Although these seventy-three pages of poetry are divided into a dozen sections, about half thematic and half formal, the collection features two other specific patterns –-again, thematic and formal. In many cases, a poem at or near the end of a section loops to the first one in the next. For instance, the imagery in #7 of “Poems in the Navajo Manner” blends very old rocks with computer motherboards, and the first poem in “Age” speaks with the voice of an old man describing old Manhattan buildings. The “Age” section is, in turn, linked to “Politics” by “Sleepless Man,” a body crumble poem, and “War Has Broken Out,” in which the aging body is a microcosm for the warring planet. Metrically, the poems also divide into older and newer.
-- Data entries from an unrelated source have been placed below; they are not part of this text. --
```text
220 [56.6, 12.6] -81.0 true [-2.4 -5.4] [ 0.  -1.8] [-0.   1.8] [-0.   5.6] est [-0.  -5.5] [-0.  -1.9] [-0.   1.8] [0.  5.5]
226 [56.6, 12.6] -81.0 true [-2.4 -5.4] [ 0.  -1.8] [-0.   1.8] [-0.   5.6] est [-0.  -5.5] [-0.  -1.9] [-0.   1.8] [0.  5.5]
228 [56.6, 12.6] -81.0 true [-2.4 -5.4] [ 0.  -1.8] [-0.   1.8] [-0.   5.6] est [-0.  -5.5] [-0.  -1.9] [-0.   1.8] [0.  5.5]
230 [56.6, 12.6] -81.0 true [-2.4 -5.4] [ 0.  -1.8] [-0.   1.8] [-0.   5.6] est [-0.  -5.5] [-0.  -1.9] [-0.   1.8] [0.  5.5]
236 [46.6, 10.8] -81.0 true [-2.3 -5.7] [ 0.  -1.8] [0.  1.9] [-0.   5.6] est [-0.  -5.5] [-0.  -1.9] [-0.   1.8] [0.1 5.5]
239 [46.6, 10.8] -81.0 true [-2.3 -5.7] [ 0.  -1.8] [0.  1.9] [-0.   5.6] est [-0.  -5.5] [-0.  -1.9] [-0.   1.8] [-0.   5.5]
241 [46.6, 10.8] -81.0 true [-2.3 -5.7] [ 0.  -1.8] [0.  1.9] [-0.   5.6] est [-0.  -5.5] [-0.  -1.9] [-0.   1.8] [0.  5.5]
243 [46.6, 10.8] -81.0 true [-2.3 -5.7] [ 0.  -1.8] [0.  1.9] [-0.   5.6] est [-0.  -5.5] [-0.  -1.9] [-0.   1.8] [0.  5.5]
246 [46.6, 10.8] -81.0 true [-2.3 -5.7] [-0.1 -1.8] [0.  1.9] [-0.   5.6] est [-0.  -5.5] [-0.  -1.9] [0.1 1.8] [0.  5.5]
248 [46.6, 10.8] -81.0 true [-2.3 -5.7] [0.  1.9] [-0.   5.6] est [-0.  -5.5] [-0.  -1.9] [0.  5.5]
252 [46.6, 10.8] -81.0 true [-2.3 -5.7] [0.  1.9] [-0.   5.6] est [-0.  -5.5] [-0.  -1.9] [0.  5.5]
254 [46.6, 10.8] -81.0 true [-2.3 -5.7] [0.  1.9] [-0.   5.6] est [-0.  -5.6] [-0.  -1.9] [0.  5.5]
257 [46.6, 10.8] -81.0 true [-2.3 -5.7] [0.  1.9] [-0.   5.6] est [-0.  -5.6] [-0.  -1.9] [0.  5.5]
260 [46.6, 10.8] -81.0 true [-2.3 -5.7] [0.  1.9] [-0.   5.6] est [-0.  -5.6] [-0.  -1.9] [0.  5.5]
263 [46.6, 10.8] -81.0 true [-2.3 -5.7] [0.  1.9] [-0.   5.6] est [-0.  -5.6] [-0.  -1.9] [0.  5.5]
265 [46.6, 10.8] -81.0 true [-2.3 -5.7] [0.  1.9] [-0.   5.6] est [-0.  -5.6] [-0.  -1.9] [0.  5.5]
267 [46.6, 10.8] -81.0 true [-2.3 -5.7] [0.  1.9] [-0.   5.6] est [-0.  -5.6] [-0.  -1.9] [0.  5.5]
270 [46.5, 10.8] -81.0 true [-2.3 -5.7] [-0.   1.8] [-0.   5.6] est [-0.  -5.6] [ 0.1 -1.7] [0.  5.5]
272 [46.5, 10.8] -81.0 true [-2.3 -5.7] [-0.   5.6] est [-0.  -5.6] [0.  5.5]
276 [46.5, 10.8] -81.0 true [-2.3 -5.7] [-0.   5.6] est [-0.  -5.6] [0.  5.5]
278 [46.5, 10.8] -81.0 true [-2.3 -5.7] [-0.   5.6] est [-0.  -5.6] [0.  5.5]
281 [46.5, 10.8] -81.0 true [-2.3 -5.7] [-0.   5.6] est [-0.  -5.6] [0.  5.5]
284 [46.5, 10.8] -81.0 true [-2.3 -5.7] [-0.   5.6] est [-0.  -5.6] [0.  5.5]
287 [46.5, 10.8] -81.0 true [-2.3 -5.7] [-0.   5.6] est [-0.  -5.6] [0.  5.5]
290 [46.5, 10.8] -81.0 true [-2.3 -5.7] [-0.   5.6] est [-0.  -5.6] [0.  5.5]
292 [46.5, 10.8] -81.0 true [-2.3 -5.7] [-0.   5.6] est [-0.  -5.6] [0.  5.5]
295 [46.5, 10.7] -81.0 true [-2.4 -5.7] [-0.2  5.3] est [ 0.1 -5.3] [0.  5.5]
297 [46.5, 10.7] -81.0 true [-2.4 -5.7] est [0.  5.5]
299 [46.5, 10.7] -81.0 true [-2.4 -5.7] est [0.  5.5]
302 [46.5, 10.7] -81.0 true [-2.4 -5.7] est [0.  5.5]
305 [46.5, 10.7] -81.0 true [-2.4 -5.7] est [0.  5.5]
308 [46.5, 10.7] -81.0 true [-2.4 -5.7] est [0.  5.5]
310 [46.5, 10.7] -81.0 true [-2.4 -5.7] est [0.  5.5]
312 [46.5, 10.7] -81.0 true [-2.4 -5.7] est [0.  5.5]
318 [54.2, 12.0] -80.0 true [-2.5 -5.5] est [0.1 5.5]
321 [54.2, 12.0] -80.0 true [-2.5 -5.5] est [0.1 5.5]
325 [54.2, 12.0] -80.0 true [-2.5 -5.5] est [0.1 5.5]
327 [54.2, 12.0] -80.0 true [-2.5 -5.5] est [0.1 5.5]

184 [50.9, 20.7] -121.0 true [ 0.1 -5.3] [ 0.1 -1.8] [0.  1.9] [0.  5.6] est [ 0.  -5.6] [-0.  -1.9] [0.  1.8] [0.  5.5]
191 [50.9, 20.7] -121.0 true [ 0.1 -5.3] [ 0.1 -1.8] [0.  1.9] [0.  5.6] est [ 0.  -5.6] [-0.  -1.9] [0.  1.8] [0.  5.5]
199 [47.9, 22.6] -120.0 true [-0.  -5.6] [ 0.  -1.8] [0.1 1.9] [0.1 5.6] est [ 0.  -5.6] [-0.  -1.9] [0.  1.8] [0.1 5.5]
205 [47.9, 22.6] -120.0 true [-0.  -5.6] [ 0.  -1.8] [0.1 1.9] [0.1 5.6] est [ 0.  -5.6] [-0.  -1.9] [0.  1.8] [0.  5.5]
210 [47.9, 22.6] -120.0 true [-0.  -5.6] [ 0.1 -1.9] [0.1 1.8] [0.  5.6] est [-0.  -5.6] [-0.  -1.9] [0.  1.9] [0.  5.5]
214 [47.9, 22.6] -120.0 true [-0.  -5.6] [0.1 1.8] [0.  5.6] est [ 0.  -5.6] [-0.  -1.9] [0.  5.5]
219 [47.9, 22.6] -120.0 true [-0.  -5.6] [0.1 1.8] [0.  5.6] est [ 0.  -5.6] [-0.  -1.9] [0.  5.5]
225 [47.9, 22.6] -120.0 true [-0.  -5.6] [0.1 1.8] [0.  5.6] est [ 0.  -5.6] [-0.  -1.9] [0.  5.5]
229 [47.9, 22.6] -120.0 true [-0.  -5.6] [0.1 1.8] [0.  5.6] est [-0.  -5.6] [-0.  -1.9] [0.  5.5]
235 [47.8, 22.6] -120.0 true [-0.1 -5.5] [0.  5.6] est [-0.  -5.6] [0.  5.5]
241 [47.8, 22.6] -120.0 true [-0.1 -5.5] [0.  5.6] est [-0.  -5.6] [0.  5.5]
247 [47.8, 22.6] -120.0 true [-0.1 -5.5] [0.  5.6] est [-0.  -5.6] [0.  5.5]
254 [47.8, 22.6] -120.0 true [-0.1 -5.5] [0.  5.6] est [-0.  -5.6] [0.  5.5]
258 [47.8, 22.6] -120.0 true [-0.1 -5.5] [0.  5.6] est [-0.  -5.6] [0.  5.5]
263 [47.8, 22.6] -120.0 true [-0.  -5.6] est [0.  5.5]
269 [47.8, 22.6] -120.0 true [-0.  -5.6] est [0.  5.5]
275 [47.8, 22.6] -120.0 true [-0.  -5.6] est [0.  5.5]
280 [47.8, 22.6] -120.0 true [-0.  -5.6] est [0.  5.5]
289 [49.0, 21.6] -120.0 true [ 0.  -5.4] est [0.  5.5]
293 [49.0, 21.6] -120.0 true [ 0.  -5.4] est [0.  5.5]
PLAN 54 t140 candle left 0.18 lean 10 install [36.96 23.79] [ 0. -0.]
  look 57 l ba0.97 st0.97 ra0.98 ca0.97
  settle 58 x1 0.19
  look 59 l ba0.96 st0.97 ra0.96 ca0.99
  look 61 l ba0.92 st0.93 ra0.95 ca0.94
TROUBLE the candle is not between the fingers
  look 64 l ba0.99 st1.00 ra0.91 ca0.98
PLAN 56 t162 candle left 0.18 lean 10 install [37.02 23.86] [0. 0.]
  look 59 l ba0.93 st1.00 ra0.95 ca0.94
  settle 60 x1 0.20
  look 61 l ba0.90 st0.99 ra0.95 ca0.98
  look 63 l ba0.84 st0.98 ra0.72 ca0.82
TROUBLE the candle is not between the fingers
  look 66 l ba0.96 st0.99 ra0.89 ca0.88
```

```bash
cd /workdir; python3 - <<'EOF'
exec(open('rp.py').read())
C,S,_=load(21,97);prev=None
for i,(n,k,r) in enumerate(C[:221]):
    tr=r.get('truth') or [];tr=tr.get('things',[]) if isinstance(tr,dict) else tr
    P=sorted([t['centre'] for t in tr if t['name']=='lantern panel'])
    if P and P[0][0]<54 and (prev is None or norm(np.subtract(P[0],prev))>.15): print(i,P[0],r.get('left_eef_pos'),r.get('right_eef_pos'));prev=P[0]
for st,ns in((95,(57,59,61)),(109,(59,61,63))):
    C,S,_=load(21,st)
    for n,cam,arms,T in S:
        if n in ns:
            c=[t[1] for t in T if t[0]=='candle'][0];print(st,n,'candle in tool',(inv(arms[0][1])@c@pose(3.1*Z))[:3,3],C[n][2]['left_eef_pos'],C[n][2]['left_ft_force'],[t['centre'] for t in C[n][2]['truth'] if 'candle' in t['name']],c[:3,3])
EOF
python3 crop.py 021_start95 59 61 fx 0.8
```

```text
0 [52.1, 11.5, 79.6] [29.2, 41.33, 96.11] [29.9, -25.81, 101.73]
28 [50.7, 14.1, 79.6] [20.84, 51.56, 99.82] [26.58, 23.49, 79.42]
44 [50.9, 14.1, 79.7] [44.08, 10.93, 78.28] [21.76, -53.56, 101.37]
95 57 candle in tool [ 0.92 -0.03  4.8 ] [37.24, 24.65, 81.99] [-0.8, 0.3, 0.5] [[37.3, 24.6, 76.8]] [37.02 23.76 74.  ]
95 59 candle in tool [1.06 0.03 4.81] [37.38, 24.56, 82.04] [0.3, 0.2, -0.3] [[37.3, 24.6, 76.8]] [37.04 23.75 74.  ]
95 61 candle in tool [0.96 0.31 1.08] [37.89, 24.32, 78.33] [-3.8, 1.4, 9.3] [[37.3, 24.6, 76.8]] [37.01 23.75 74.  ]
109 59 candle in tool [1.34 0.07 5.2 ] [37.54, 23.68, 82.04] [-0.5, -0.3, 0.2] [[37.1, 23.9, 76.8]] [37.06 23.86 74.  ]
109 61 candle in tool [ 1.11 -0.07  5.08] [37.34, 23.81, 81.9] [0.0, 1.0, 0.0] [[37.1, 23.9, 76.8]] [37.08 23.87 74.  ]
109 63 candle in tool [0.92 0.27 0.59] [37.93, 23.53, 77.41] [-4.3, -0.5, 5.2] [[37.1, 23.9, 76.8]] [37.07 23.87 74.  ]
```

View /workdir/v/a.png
To generalize, the ones in traditional meter (such as “Farewell Kiss” and the three sort-of sonnets) are accentual-syllabic and use a long line, seven to ten or more syllables. The more modern, more oral ones are either in verse paragraphs, where the unit is approximately a long breath; or in very short lines, one to four syllables, organized either by sound clusters (“Rhyme-Scale Poem”) or by a stuttering, hopping meter that might feel to some readers like a sort of unholy alliance between Emily Dickinson and Puff Daddy (“Vacation Plans” and “The Pre-Death Scene”).


CONTENTS:

Poems in the Navajo Manner (7)
Age (5)
Politics (4)
Cats (2)
Maine (11)
City (9)
The Eating Variations (5)
Four Sonnets, of Sorts
Very Short Poems (8)
Skinny Poems (4)
Farewell Kiss (1)
Acknowledgments

3-10
11-14
15-18
19-21
22-34
35-47
48-52
53-56
57-58
59-70
72
73



SAMPLES
:

Inside Out

The panel on the side of the bus says “Maidenform,”
but the models are clothed, their underwear, well, under.
The passengers, however –men, women-- are topless,
as you can see when the bus goes by at night, lit up.
I can’t make out the driver. He’s on the other side.
I’d like to ask, but it says “You may not talk to him.”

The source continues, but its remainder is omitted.